Notices. All notices required or permitted under this Agreement shall be in writing and shall be deemed delivered when delivered in person or deposited in the United States mail, postage prepaid, registered or certified mail, return receipt requested at the address first set forth above.  Facsimile or electronic signatures shall be deemed equivalent to original signatures for purposes of this Agreement.

Indemnification.  Client shall indemnify, defend and save harmless Company, its officers, agents and employees from and against any and all loss, cost (including attorneys’ fees), damage, expense and liability (including statutory liability and liability under workers’ compensation laws) in connection with claims, judgments, damages, penalties, fines, liabilities, losses, suits, administrative proceedings, arising out of any act or neglect by Company, its agents, employees, contractors, Clients, invitees, representatives, in, on or about the operation of the Program. This indemnity shall survive the termination of this Agreement. Client hereby releases Company from any and all liability or responsibility to Client or anyone claiming through or under Client by way of subrogation or otherwise for any loss or damage to equipment or property of Client covered by any insurance then in force.

Waiver. The waiver or failure of Company to exercise in any respect any right provided for herein shall not be deemed a waiver of any further right hereunder.

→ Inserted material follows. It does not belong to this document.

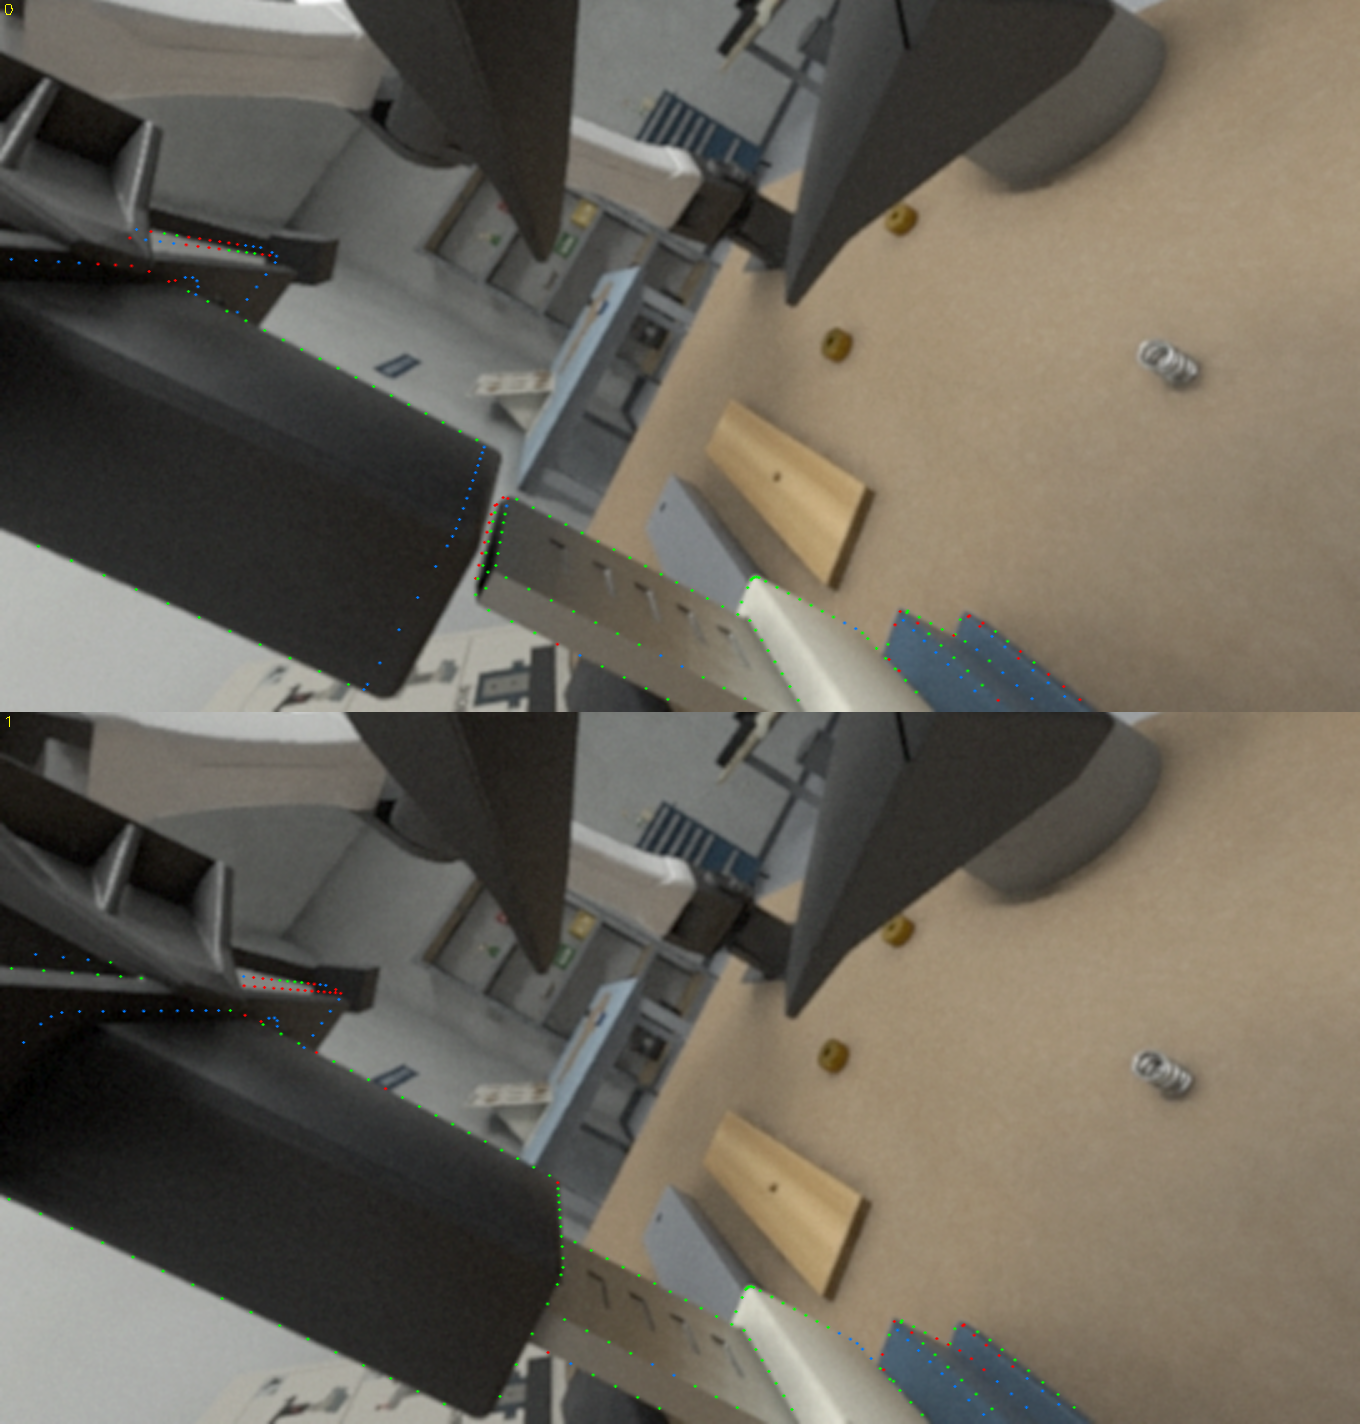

Severability. If any provision of this Agreement is invalid, illegal or unenforceable under any applicable statute or rule of law, it is to that extent to be deemed modified in order to comply with applicable law, and the remaining provisions shall not be affected in any way.

 


Headings. Any heading, caption or section title contained herein is inserted only as a matter of convenience, and in no way defines or explains any section or provision hereof.The failure of a party to exercise or enforce any right or provision of this Agreement will not constitute a waiver of the right or provision.

 

Modification.

These terms and conditions may not be modified by you.The following Sections survive any termination of this Agreement: Intellectual Property Policy, Proprietary Rights, Pricing, Shipping and Terms of Sale, Disclaimer of Warranties, Limitation of Liability, Indemnity, Release and General. Andrea Richie LLC will attempt to notify Client when major changes are made to this Agreement but Client should periodically review the most up-to-date version at https://andrearichie.com/.

 

Entire Agreement and Amendment. This Agreement constitutes the entire agreement and understanding between the parties and supersedes any prior agreement or understanding whether oral or written relating to the subject matter hereof. The headings used herein are for convenience only and shall not control or affect the meaning or construction of any provisions of this Agreement.

Printed Version. A printed version of this Agreement and of any related notice given in electronic form shall be admissible in judicial or administrative proceedings based upon or relating to this Agreement to the same extent and subject to the same conditions as other business documents and records originally generated and maintained in printed form.